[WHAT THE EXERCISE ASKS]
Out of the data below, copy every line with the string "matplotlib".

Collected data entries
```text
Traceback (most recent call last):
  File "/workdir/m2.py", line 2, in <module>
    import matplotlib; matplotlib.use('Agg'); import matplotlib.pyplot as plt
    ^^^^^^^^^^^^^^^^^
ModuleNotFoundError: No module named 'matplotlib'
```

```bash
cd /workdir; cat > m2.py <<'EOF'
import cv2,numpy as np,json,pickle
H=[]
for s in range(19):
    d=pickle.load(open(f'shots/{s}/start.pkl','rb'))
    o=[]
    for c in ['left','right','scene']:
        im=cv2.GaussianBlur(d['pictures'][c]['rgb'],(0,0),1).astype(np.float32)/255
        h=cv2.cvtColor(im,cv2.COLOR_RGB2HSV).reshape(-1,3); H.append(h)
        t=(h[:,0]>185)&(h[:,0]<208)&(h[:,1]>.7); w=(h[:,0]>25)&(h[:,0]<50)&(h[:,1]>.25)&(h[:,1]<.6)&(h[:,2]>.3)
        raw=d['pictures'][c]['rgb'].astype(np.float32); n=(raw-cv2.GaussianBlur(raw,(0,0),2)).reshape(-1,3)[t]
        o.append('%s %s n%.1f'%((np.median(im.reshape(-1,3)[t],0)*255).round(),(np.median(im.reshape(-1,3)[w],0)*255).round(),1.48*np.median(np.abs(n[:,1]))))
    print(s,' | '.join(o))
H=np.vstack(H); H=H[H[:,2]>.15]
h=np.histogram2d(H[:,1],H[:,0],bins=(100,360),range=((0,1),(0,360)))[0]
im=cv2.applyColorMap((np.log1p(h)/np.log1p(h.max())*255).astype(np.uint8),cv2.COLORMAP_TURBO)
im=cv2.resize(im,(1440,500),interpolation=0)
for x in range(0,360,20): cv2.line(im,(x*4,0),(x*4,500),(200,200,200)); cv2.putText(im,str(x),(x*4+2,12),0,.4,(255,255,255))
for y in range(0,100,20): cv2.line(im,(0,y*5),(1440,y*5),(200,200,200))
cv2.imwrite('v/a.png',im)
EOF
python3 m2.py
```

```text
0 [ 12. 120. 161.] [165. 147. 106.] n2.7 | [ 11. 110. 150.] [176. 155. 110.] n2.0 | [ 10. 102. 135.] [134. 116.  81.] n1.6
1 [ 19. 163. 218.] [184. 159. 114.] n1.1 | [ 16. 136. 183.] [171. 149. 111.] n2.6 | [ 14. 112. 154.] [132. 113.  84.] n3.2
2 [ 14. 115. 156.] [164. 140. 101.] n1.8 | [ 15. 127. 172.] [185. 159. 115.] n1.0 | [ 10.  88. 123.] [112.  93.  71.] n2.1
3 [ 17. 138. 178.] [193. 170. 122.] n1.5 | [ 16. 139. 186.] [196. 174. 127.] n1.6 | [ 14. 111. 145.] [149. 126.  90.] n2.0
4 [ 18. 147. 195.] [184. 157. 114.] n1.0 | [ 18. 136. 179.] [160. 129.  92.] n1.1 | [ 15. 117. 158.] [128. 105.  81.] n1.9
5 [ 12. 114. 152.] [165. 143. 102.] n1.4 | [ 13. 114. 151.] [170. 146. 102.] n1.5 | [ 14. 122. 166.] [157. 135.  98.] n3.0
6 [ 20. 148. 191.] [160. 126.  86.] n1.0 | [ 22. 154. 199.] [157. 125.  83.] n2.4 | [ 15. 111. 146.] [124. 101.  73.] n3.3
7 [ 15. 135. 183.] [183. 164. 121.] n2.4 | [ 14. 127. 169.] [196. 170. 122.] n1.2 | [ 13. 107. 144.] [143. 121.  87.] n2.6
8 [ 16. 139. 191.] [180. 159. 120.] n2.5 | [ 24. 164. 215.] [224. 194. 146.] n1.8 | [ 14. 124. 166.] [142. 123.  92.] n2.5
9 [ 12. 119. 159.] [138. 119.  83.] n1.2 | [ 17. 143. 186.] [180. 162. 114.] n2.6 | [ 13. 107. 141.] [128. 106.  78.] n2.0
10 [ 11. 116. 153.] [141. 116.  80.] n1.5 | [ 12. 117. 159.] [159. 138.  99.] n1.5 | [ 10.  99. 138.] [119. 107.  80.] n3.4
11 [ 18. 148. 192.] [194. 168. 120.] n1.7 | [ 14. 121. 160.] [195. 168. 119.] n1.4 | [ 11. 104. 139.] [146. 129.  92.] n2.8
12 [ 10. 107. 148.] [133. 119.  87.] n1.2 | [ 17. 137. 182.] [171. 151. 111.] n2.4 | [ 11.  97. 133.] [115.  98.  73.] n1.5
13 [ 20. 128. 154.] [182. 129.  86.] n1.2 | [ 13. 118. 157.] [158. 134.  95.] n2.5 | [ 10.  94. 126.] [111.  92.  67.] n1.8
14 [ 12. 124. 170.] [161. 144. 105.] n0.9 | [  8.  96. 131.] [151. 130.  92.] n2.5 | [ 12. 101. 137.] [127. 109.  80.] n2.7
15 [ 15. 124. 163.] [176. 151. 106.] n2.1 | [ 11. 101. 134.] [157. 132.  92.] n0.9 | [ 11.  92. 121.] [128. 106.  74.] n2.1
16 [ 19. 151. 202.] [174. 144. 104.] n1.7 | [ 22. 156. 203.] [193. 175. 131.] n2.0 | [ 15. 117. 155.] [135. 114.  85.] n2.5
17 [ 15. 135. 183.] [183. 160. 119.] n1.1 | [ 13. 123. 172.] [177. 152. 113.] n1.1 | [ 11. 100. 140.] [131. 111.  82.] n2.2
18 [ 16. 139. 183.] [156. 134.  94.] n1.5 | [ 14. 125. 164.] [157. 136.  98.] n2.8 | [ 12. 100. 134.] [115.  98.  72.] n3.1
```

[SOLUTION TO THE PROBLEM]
    import matplotlib; matplotlib.use('Agg'); import matplotlib.pyplot as plt
ModuleNotFoundError: No module named 'matplotlib'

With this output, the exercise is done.